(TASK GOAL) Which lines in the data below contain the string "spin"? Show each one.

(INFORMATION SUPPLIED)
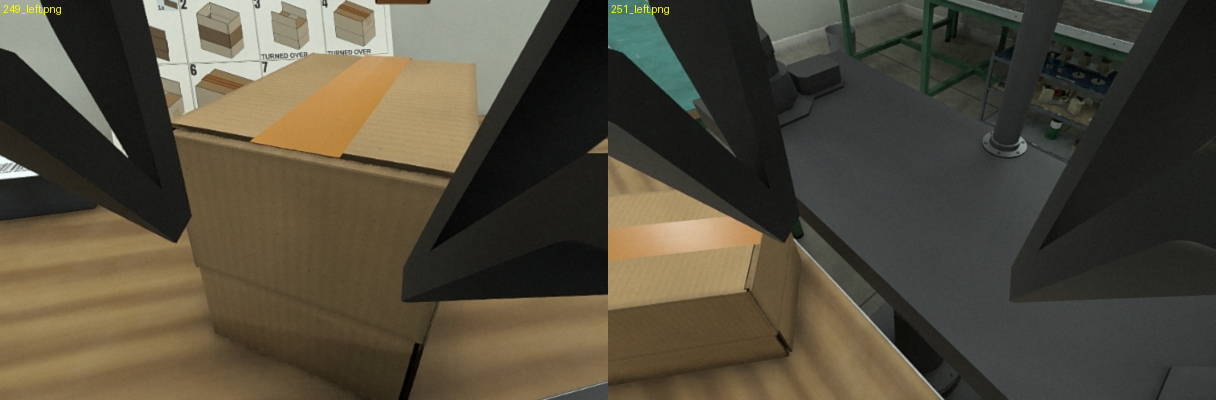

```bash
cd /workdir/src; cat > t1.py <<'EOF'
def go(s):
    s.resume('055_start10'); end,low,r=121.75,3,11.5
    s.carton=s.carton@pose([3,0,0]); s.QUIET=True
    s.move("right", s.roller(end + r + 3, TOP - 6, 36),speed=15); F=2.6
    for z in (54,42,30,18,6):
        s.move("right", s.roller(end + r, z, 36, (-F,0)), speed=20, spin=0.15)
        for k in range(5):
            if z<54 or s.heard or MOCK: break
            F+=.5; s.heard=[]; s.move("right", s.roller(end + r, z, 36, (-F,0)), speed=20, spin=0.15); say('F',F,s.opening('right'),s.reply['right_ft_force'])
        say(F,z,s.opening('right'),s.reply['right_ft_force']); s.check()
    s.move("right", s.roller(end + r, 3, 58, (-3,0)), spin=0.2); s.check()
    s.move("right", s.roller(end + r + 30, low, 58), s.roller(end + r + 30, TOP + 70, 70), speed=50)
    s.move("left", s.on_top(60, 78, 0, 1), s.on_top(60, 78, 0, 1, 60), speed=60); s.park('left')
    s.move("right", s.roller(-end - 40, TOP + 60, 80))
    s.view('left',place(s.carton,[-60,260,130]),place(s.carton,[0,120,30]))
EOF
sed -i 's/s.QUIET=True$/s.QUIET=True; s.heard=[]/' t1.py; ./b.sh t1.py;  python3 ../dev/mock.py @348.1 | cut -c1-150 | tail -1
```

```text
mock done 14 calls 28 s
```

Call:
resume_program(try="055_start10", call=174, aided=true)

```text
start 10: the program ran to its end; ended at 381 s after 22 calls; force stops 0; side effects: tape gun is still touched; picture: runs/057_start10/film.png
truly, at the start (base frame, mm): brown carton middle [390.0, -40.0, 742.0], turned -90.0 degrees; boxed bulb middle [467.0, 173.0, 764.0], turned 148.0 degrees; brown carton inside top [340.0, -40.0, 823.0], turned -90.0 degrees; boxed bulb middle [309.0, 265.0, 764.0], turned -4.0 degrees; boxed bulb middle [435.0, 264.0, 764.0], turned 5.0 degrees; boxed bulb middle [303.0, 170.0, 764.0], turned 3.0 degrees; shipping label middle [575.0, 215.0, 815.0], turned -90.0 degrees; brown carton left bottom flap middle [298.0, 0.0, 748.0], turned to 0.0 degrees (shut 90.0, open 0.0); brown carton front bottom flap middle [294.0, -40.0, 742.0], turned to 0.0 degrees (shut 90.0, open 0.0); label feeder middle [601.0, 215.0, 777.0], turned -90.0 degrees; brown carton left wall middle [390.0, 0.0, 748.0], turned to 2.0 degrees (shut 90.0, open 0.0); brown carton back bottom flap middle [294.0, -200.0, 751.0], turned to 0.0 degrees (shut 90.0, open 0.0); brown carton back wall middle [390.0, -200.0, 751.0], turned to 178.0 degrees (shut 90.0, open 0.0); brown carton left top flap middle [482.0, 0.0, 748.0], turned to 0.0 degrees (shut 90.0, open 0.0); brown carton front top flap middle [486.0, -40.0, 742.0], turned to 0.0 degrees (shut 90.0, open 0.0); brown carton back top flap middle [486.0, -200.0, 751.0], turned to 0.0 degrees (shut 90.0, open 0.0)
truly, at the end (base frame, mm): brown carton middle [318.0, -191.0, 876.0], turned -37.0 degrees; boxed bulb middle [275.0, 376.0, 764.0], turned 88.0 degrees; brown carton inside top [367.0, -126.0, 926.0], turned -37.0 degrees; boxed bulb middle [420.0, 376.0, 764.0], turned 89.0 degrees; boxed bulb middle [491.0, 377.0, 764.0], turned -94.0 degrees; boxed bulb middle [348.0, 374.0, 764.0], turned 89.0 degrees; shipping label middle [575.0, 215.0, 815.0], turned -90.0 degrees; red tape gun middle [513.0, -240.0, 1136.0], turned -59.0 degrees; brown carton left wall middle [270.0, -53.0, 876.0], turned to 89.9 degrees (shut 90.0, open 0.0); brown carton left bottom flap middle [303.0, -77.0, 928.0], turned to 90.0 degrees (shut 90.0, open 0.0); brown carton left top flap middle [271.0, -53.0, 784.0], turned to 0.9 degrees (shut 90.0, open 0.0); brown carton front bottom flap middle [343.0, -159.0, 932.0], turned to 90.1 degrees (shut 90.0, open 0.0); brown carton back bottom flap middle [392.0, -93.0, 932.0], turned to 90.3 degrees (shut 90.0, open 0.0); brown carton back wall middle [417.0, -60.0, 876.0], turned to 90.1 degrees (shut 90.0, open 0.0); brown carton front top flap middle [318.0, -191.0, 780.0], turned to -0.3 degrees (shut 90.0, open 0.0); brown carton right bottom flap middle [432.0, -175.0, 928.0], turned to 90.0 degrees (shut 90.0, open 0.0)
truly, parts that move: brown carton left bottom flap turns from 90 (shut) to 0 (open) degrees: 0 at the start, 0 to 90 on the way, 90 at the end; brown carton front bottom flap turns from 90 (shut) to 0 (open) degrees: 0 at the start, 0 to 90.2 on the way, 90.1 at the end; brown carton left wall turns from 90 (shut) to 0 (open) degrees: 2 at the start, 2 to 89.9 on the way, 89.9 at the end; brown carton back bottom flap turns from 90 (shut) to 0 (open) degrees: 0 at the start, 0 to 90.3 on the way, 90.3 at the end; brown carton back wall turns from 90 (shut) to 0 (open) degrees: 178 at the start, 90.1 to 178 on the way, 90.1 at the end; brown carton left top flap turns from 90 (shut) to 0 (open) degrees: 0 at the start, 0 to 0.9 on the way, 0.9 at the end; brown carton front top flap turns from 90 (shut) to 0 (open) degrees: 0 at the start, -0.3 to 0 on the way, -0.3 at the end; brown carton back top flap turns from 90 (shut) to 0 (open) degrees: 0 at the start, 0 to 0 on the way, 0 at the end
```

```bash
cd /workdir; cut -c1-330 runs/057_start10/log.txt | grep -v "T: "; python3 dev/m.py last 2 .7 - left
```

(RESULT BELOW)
        s.move("right", s.roller(end + r, z, 36, (-F,0)), speed=20, spin=0.15)
            F+=.5; s.heard=[]; s.move("right", s.roller(end + r, z, 36, (-F,0)), speed=20, spin=0.15); say('F',F,s.opening('right'),s.reply['right_ft_force'])
    s.move("right", s.roller(end + r, 3, 58, (-3,0)), spin=0.2); s.check()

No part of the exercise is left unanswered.